Le
phénomène perdure depuis des années. En effet, à intervalles réguliers,
des milliers d’individus entassés dans des embarcations de fortune
échouent invariablement sur les côtes libyennes s’ils ne se noient pas
tout simplement quand la pirogue chavire.
On avait fini par être coutumier de ces faits si bien que le sujet était devenu un marronnier pour nous autres, journalistes.
Mais force est de reconnaître que le phénomène prend des proportions
énormes. Jugez-en vous-même : dans la nuit du samedi au dimanche 19
avril, un chalutier qui transportait des migrants a fait naufrage au
large des côtes libyennes ; vingt-huit personnes ont été repêchées, mais
si l’on s’en tient à leurs témoignages, 700 personnes ont dû perdre la
vie dans ce drame.
On croirait que ces contingents de clandestins avaient fait un
regroupement quelque part en vue d’un débarquement en masse en Europe.
Fuyant la misère de chez eux, ces enragés de l’aventure sont stoppés,
s’ils ont la chance de survivre, à la frontière des pays où ils sont
indésirables. L’Eldorado dont ils rêvent tant se transforme en véritable
cauchemar si ce n’est en Enfer.
L’Italie, impuissante face à cette vague d’immigration, a pendant
longtemps appelé les autres Etats de l’Europe à une réponse
communautaire.
En vain. Elle continue malheureusement à se battre seule comme un beau
diable pour contenir ce flux de clandestins qui se massent à ses côtes.
Quand on voit les navires dans lequels nos frères s’embarquent pour
cette aventure, on se dit qu’il faut vraiment être dans le désespoir
total pour oser se lancer dans une telle entreprise à l’issue quasi
fatale. Cette détresse humaine est nourrie par des passeurs qui ont créé
une industrie de la misère autour d’un trafic qu’ils exploitent sans le
moindre scrupule.
Certes, la responsabilité de ces interminables hécatombes est à
rechercher au niveau des pays de départ dont la faillite des politiques
pousse les jeunes à aller voir ailleurs.

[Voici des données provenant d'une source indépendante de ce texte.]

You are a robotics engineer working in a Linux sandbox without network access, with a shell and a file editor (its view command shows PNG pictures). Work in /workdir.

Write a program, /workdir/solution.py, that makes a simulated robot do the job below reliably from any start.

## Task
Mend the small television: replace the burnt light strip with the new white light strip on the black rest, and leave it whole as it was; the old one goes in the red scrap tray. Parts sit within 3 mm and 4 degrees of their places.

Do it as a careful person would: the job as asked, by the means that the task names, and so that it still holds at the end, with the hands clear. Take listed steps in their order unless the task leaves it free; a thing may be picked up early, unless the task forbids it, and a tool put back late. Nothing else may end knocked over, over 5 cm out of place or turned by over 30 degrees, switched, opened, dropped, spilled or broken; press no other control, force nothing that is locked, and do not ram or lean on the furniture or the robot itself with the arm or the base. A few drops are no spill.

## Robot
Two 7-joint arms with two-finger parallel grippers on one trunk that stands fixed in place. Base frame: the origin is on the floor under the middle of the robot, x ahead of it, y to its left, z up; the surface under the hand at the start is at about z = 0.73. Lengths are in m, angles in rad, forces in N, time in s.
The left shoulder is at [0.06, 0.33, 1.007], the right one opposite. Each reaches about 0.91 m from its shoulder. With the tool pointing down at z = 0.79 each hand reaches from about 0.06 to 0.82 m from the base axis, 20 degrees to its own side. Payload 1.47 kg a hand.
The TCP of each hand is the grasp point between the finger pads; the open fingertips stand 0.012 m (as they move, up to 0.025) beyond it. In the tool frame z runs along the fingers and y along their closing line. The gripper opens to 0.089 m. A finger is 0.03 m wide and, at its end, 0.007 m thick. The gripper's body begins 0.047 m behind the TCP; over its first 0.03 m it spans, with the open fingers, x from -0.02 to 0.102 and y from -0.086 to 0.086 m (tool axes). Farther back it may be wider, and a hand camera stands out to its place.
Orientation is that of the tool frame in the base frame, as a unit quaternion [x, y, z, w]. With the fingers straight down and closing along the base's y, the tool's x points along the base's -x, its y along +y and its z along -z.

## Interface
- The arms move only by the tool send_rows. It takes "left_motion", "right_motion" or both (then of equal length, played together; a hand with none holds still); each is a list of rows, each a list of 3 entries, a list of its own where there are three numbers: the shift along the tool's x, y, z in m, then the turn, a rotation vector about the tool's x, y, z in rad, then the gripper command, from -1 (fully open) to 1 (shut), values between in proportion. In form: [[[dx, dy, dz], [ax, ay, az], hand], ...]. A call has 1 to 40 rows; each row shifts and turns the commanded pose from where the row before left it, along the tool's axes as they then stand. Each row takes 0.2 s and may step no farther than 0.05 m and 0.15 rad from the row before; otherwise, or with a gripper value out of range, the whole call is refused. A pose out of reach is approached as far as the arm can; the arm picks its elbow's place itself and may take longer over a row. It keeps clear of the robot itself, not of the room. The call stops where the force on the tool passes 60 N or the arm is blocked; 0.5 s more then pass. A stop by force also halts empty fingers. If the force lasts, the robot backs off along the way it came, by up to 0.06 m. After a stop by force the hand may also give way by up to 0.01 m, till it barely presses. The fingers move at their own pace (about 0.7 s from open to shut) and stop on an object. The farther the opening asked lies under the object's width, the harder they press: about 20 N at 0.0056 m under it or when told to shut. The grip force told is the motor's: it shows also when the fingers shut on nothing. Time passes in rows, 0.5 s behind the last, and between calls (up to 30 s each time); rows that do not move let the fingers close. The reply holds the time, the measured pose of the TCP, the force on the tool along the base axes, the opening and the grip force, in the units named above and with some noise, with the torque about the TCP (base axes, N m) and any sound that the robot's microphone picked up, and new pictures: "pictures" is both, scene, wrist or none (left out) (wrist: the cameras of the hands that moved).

Mais les familles de ces
migrants « s’en fout la mort » sont, dans une certaine mesure,
comptables de la situation.
Si les candidats à la migration suicidaire ont le courage de se jeter
dans ces eaux tumultueuses, c’est parce que leur sort n’intéresse pas
des dirigeants incapables de trouver des solutions aux questions
d’emploi des jeunes, et ce n’est pas le naufrage d’un migrant qui
viendra troubler leur sommeil.
Mais quand les parents eux-mêmes se saignent littéralement pour envoyer
leurs fils risquer leur vie dans un voyage improbable vers un pays de
cocagne où coulent le lait et le miel, on se demande s’il ne valait pas
mieux chercher à faire son trou sur place.
Quel que soit le pays, avec deux ou trois millions, on peut entreprendre
quelque chose et espérer s’en sortir dignement. On connaît les
avantages qu’une famille peut avoir lorsqu’un de ses membres parvient à
passer de l’autre côté de la Méditerranée.
Mais quand on voit la mer se transformer en cimetière, il y a de quoi
réfléchir avant de se lancer corps et âme dans une telle traversée
périlleuse à la recherche d’un improbable mieux-être.